Я готов был сразу взяться за выполнение поручения, но агитировать было некого — настроение у всех было приподнятое, боевое.

 ***

В Белополье я уже был, когда ехал в училище. В Харькове во время пересадки мы основательно наморились, потому что, как только были билеты, пошли в город, потом поехали на трамвае к именитому Харьковскому тракторному заводу, гордости нашего довоенного тракторостроения, чтобы взглянуть на чудо, делавшее очень авторитетные трактора. Потом обошли центр города. Все в нем было нам интересно, ибо я не видел еще других городов, кроме нашего районного центра Буденновска.

В вагоне мои напарники сразу же крепко уснули. Я тоже хотел спать, но в Буденновском райвоенкомате меня назначили старшим, и я беспокоился, как бы не проехать Сумы. Нас, ехавших в училище, было уже трое: на станции Солдатское, что недалеко от Георгиевска, мы встретили попутчиков — моего двоюродного дядюшку Илью Бутусова и его товарища, которые тоже ехали в артиллерийские училища: Илья — в Ростовское, а его товарищ — в Сумское. От Ростова и Сумы мы ехали втроем.

Народа в вагоне было мало. В соседнем купе ехали в свой полк запасники. Глубокой ночью у одного из них я спросил время.

— Та, мабудь, час или два.

— А Сумы скоро?

— Спи. Чего беспокоишься? Там поезд долго стоит, люди выходят — разбудят.

И все же, прежде чем лечь, я разбудил товарищей:

— Посидите — я немного посплю, терпежу нет…

Проснулся от тишины в вагоне. За окном занимался ранний рассвет. С верхней полки слышался храп — это выводил Митя своим большим горбатым носом. Я выглянул в окно, прочитал: «Белополье». Успокоился. За перегородками ни справа, ни слева никого не было, а в конце вагона сидели пожилые мужчина и женщина.
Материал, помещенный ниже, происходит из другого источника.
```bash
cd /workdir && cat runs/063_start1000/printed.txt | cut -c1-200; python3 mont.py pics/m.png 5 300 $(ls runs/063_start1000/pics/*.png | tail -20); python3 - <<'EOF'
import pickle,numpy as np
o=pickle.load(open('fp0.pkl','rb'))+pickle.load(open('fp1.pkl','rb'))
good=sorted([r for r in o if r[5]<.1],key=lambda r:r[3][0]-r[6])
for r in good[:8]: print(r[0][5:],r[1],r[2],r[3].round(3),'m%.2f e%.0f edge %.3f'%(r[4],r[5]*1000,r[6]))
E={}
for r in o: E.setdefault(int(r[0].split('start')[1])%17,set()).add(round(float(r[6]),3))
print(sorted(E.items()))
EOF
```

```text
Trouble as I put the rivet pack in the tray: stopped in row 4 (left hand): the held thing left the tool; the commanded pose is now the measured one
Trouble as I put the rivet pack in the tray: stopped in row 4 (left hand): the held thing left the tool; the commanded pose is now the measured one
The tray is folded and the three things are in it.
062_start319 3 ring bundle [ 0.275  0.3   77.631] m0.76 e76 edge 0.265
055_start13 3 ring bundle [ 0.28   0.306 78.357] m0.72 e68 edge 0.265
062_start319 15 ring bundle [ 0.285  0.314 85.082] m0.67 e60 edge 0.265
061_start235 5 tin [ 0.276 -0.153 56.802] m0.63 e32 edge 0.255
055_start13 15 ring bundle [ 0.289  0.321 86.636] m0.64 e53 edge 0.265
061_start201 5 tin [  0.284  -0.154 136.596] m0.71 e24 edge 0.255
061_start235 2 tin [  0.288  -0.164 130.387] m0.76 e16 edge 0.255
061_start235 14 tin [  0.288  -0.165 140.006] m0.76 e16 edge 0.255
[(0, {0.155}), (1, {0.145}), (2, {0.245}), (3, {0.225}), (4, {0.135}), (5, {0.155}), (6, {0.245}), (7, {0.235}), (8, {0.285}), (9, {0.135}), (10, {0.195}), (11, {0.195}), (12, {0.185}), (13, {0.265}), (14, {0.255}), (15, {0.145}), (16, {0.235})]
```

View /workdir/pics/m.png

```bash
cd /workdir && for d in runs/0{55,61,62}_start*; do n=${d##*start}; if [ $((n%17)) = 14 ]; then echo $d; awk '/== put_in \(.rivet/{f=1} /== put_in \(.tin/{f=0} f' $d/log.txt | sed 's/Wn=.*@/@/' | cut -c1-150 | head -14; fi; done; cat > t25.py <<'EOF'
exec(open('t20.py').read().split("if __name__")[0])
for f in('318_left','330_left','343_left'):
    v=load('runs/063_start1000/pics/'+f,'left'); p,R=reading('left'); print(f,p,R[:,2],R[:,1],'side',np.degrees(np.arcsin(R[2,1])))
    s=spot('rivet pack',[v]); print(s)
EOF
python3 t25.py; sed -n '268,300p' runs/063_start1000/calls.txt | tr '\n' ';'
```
Я обратился к ним:

— Скажите, Сумы скоро будут?

— Так Сумы вже ж давно проихалы, мабудь, с час а, може, и больше. Вылазьте скорийш.

Я растолкал своих товарищей, и мы выскочили из вагона. Только к вечеру мы приехали в Сумы. Теперь предстояла новая встреча с Белопольем, но нужно туда пройти почти 60 километров пешком.

***

Всю ночь мы шли по грейдеру. Трудно сказать, что было тяжелее в этом марше: движение или бессонная ночь. Скорее, одно дополняло другое. Хорошо, что до начала марша прошел небольшой дождь, и пыль нас не донимала.

Проходили первое на маршруте большое село; садилось солнце, с поля возвращалось стадо, мычали коровы, пахло свежим навозом и молоком — все, как на Ставрополье, даже дома были похожи на наши, ставропольские, у дворов на скамейках сидели старые люди и, тихо переговариваясь, смотрели на нас. От воспоминаний тоскливо заныло в груди.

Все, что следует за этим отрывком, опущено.